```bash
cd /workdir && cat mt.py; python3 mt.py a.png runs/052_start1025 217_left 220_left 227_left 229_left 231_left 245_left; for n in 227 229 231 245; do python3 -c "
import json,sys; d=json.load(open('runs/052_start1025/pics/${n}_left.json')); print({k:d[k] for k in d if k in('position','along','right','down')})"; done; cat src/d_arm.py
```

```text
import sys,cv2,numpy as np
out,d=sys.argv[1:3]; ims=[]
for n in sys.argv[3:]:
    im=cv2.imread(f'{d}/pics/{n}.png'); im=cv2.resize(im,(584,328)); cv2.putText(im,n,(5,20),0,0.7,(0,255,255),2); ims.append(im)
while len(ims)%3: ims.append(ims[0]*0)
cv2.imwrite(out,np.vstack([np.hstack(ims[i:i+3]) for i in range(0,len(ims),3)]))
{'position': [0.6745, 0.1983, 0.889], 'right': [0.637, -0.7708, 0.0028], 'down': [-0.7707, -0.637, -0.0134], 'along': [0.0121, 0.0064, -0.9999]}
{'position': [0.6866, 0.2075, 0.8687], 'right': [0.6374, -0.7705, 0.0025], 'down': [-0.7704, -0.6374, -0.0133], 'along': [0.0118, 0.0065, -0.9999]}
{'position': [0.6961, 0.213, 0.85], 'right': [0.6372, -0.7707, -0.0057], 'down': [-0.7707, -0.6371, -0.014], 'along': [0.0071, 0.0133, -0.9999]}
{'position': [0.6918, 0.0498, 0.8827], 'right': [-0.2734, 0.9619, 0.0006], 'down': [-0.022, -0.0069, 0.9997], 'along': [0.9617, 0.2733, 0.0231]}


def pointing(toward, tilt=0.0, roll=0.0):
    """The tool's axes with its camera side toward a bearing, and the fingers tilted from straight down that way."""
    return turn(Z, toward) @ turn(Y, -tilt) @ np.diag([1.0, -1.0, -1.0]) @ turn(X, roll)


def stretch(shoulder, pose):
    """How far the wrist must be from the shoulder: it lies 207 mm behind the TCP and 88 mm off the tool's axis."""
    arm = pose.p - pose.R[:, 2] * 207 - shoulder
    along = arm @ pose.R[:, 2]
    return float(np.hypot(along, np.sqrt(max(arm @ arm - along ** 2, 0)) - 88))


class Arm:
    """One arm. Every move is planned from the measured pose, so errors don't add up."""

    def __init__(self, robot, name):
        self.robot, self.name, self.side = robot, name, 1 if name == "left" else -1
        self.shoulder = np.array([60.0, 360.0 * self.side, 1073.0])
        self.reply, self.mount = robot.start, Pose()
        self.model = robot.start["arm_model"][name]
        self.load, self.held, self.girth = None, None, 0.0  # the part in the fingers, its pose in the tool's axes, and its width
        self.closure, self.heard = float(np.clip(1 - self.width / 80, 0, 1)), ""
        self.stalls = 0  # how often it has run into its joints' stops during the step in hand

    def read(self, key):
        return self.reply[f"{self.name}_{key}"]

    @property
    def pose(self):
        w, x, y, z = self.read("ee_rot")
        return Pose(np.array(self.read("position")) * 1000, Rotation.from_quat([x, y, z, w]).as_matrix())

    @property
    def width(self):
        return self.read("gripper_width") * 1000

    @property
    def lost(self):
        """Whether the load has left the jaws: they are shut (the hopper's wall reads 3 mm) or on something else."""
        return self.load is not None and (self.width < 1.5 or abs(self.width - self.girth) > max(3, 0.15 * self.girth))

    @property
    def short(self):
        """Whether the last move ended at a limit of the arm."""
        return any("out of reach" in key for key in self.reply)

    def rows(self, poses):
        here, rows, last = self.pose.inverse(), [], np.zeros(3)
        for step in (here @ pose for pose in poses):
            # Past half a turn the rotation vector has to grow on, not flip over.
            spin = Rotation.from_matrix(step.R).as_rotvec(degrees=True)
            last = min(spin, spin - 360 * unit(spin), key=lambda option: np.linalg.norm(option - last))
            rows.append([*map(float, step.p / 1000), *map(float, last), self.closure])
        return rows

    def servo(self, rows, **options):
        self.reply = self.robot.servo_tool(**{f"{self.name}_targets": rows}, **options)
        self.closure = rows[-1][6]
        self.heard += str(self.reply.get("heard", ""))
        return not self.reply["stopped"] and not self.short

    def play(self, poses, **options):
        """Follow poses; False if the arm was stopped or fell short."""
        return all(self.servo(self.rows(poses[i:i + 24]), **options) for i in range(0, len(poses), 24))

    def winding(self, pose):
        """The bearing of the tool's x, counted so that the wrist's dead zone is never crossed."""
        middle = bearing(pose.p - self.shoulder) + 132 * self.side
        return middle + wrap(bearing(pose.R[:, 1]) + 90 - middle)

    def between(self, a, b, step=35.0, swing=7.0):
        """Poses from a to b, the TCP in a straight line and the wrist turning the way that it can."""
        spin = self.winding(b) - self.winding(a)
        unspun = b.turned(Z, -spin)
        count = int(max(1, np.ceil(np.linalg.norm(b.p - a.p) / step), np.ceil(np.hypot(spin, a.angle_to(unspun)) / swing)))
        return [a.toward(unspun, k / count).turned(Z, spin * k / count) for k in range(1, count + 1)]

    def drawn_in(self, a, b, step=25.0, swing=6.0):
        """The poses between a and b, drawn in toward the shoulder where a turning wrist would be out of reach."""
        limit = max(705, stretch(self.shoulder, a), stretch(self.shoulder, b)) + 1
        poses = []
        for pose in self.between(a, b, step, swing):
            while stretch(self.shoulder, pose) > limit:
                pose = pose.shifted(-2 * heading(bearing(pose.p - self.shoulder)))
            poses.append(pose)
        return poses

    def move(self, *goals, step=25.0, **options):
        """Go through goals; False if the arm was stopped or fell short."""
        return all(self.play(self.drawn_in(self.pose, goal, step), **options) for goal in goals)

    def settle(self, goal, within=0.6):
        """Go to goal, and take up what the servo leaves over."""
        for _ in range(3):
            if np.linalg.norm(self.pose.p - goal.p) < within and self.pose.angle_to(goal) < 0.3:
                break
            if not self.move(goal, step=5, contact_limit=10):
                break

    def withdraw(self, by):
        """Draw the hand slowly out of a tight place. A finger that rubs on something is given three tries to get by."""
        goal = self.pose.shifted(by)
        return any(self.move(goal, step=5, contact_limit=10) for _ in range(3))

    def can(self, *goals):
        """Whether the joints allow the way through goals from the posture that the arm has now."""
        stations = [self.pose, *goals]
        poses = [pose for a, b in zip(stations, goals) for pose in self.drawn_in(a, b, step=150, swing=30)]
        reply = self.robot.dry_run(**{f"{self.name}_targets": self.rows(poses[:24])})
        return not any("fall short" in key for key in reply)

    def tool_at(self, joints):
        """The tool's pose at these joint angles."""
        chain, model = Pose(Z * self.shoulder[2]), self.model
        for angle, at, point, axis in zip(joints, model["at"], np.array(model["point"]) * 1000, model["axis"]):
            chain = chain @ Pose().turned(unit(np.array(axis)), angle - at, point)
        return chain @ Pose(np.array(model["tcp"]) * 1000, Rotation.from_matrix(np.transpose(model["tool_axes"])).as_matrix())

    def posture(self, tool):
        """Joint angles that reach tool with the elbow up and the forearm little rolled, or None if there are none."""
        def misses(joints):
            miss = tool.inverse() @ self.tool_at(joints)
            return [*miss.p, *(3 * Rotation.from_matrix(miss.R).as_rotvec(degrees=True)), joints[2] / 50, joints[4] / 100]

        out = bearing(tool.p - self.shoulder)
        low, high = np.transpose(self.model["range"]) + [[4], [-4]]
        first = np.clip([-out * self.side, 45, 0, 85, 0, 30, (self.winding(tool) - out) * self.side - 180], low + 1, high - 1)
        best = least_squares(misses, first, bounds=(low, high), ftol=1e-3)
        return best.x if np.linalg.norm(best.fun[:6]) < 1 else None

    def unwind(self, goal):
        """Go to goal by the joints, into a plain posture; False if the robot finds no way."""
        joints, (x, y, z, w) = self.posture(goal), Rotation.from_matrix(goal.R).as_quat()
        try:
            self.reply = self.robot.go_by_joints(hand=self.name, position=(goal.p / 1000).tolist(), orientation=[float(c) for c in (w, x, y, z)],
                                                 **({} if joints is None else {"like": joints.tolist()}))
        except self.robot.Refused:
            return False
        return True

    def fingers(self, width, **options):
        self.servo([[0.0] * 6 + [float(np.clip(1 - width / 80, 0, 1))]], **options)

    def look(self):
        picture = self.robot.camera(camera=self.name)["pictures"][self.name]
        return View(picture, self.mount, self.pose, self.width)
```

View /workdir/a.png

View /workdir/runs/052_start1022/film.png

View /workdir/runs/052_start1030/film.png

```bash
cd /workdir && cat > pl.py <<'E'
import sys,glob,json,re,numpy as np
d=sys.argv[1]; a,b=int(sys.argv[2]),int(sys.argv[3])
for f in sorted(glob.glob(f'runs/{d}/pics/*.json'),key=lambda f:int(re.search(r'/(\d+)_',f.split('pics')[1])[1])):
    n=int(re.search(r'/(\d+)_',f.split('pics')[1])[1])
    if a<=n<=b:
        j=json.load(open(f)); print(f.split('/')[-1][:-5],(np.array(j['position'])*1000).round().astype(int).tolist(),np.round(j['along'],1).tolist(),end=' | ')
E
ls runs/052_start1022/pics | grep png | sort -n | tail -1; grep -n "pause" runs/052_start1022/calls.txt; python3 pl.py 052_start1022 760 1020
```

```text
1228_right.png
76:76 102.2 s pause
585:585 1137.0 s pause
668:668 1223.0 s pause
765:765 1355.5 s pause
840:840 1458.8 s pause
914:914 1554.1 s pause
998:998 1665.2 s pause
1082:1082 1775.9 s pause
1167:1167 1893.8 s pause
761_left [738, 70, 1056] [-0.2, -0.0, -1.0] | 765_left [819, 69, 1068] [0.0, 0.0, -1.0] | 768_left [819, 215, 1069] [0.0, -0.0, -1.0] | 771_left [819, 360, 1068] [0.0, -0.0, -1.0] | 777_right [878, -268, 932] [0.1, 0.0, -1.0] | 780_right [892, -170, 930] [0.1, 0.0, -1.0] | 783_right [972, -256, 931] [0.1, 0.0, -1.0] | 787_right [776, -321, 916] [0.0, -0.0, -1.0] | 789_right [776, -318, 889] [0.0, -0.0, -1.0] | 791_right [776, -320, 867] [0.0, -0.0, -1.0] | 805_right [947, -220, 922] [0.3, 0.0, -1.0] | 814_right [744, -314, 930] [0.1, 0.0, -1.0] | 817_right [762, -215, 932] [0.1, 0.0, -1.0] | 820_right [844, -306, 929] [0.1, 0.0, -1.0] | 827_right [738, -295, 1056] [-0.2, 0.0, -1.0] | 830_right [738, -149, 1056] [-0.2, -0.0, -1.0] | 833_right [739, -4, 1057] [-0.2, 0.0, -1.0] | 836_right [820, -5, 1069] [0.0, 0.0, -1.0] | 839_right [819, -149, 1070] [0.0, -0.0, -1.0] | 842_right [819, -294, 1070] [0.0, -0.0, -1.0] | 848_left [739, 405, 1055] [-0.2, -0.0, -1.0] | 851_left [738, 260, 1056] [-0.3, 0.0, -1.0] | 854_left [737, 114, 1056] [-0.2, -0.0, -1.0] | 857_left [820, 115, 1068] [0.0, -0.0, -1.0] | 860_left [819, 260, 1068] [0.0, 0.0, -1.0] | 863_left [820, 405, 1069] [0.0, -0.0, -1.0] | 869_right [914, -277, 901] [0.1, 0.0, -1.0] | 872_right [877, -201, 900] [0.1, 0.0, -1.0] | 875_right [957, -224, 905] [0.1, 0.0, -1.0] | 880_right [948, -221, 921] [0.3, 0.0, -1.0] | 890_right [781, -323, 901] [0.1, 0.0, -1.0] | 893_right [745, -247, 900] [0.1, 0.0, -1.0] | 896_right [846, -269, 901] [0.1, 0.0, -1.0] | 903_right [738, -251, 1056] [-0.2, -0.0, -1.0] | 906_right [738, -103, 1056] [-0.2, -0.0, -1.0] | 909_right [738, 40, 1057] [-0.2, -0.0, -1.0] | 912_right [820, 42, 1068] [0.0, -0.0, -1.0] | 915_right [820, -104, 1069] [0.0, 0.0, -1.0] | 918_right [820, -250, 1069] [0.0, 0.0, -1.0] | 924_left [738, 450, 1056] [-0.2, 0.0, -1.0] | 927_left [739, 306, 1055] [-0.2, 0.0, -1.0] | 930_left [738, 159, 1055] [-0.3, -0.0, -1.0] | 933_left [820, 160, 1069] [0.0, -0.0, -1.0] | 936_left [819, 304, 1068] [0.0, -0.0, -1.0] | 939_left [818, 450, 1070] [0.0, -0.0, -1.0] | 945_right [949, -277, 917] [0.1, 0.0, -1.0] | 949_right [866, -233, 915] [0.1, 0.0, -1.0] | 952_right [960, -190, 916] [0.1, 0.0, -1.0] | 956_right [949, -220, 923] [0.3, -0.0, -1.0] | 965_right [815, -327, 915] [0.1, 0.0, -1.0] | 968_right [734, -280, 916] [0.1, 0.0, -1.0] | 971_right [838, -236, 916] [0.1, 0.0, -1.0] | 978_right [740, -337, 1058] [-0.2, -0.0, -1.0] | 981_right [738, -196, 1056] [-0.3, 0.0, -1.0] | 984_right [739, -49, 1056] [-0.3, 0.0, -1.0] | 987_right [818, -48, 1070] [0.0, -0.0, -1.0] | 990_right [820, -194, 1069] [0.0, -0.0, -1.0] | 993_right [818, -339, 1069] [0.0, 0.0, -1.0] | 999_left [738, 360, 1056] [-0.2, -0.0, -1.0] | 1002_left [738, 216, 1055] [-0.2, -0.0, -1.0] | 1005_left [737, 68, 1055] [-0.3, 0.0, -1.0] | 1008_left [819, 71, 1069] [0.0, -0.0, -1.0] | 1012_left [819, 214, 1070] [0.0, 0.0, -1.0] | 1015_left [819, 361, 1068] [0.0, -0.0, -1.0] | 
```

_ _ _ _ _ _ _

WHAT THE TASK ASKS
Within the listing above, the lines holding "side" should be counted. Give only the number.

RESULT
5